Medicine is full of hierarchy.  We learn it in medical school.  Third and fourth  year students wear short lab coats.  Interns, residents and staff wear long coats…or no coats.

Specialists are treated with favor by hospitals; non-specialists are supposed to make things better for specialists.  Follow the money.

Today I called to talk to an opthalmologist out of town.  We don’t have one on call…ever.  It had to do with a patient who had a chemical cleaner splash in his eye.

The operator, at the referral center, asked the secretary:  ‘Does Dr. Leap have to speak to him now?  I mean, can’t it wait till Monday?’  She was told it couldn’t.

Next, she said:  ‘I won’t get the ophthalmologist until Dr. Leap is sitting by the phone, ready to speak to him.’  Makes sense.  Most of my shift in the ER is spent napping and playing X-box.  Right.

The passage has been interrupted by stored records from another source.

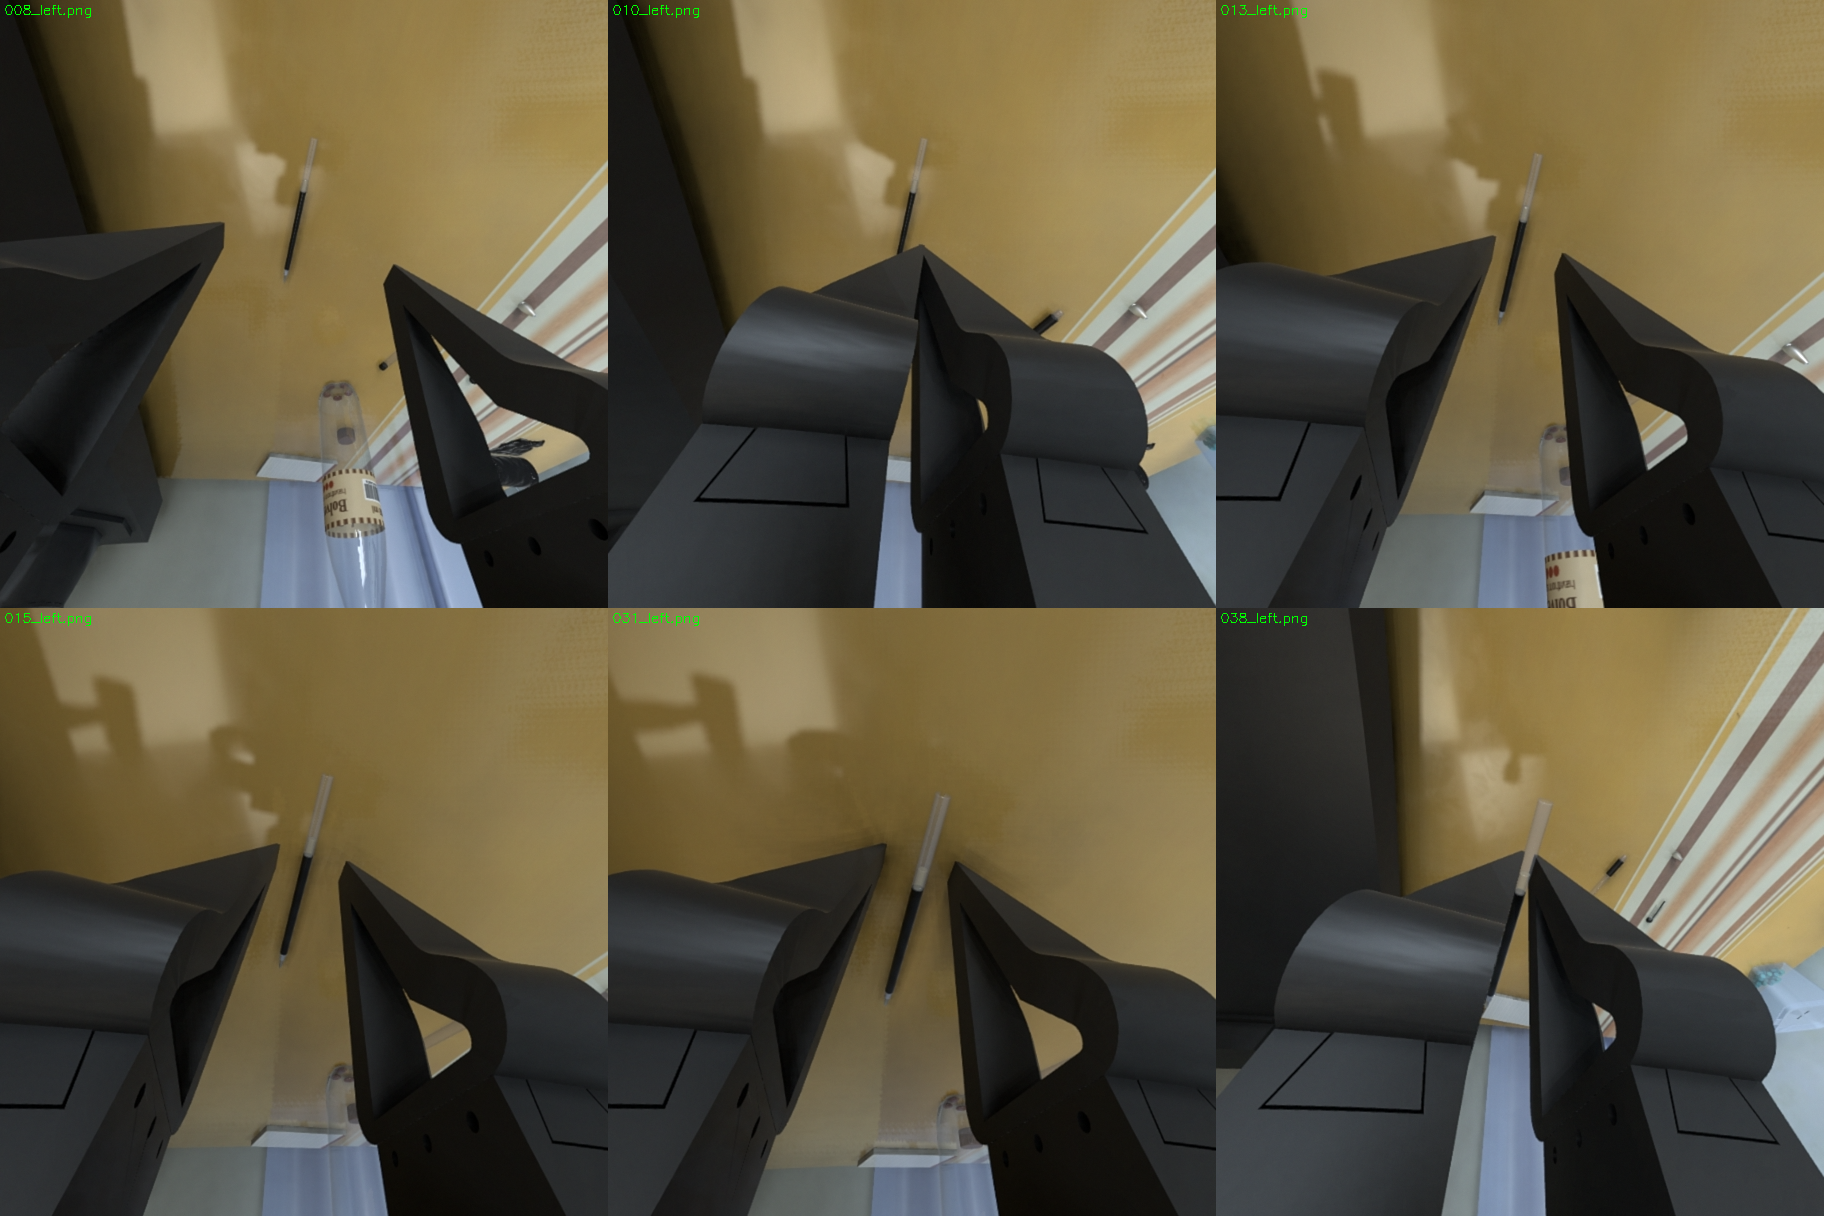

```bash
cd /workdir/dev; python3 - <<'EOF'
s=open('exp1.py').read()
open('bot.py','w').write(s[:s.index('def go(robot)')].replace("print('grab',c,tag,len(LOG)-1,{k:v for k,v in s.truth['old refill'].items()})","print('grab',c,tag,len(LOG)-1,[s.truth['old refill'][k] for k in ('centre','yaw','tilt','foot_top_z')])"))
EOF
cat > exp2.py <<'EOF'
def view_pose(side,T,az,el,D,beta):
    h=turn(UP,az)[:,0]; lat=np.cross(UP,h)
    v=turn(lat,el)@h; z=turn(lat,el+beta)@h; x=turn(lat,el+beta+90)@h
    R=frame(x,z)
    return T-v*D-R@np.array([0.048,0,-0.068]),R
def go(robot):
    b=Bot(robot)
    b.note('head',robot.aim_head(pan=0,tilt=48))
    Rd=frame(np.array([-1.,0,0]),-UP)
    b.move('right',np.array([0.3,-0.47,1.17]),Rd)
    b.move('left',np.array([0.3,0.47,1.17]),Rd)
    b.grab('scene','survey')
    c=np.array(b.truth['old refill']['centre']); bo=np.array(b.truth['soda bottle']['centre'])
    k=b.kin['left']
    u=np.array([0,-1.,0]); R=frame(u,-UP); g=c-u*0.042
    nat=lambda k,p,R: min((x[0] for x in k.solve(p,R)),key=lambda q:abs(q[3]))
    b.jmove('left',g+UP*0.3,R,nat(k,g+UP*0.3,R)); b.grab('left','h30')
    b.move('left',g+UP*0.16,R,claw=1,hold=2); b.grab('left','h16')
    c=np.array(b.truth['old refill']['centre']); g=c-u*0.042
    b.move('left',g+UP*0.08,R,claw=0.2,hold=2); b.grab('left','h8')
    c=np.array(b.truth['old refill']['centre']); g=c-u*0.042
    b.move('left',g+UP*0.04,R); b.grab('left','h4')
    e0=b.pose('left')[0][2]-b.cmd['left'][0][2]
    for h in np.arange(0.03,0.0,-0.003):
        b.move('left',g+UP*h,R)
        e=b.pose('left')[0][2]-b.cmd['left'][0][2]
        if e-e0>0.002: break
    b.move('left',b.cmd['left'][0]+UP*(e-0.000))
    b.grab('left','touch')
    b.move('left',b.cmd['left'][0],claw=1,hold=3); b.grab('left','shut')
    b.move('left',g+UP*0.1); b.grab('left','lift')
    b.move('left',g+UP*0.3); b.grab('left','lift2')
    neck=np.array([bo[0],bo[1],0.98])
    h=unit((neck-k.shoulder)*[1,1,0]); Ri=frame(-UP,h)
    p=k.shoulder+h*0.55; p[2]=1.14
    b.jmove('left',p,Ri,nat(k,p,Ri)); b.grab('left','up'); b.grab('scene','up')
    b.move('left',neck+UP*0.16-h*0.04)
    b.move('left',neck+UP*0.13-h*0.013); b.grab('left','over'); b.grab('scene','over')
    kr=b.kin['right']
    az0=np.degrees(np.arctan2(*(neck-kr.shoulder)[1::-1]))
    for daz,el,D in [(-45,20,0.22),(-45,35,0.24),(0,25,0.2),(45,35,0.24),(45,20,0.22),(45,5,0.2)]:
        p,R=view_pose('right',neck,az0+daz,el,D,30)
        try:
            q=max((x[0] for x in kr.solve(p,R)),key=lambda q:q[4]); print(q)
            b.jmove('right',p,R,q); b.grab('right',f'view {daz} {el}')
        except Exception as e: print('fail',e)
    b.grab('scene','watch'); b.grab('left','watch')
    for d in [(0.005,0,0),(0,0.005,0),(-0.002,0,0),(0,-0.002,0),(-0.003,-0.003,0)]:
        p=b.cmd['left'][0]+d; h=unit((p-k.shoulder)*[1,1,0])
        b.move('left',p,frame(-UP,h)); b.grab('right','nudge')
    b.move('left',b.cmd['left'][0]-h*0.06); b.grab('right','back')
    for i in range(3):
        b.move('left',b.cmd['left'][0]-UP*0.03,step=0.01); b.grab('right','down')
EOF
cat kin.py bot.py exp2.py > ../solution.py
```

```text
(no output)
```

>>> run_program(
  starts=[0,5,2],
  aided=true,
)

In his defense, he was polite and helpful.  But he was part of a higher eschelon.  He was an important specialist, worth of protection and favor.  One that a lesser serf like me had better:  a) have a very good reason to bother him and b) make it as convenient as possible.

Unlike what I was once told by an administrator, as I waded through unending chaos.  ‘Dr. Leap, there’s a different expectation.  When people leave the ER, they expect to go to a better place.’


All doctors are equal.  but some are more equal than others.